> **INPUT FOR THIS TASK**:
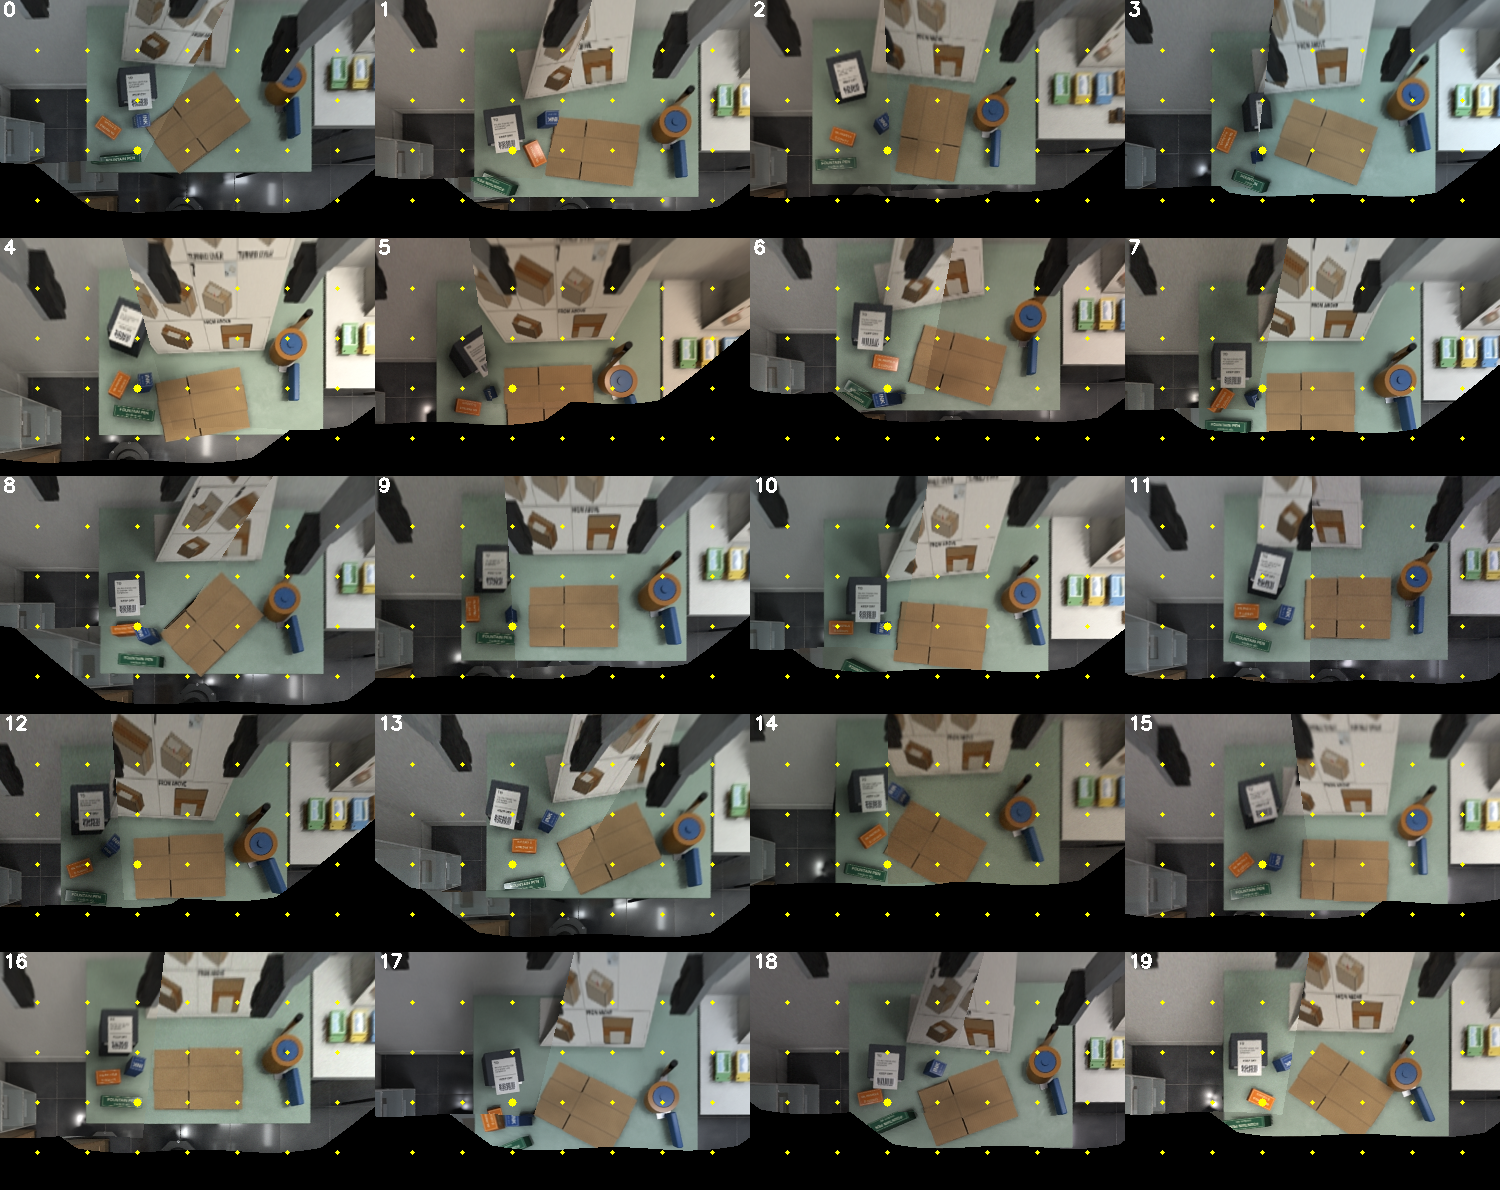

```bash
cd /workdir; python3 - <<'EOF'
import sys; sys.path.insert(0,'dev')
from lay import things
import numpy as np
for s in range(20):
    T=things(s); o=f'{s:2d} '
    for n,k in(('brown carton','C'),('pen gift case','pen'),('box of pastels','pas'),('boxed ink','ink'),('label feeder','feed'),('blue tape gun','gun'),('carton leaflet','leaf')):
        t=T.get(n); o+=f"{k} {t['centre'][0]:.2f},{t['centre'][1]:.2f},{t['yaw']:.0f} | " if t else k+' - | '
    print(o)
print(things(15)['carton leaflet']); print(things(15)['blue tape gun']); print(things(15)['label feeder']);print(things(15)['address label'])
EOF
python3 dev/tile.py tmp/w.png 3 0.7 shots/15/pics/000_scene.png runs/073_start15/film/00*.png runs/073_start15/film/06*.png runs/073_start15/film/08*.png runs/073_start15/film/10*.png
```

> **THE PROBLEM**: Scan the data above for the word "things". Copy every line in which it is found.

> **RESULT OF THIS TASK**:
from lay import things
    T=things(s); o=f'{s:2d} '
print(things(15)['carton leaflet']); print(things(15)['blue tape gun']); print(things(15)['label feeder']);print(things(15)['address label'])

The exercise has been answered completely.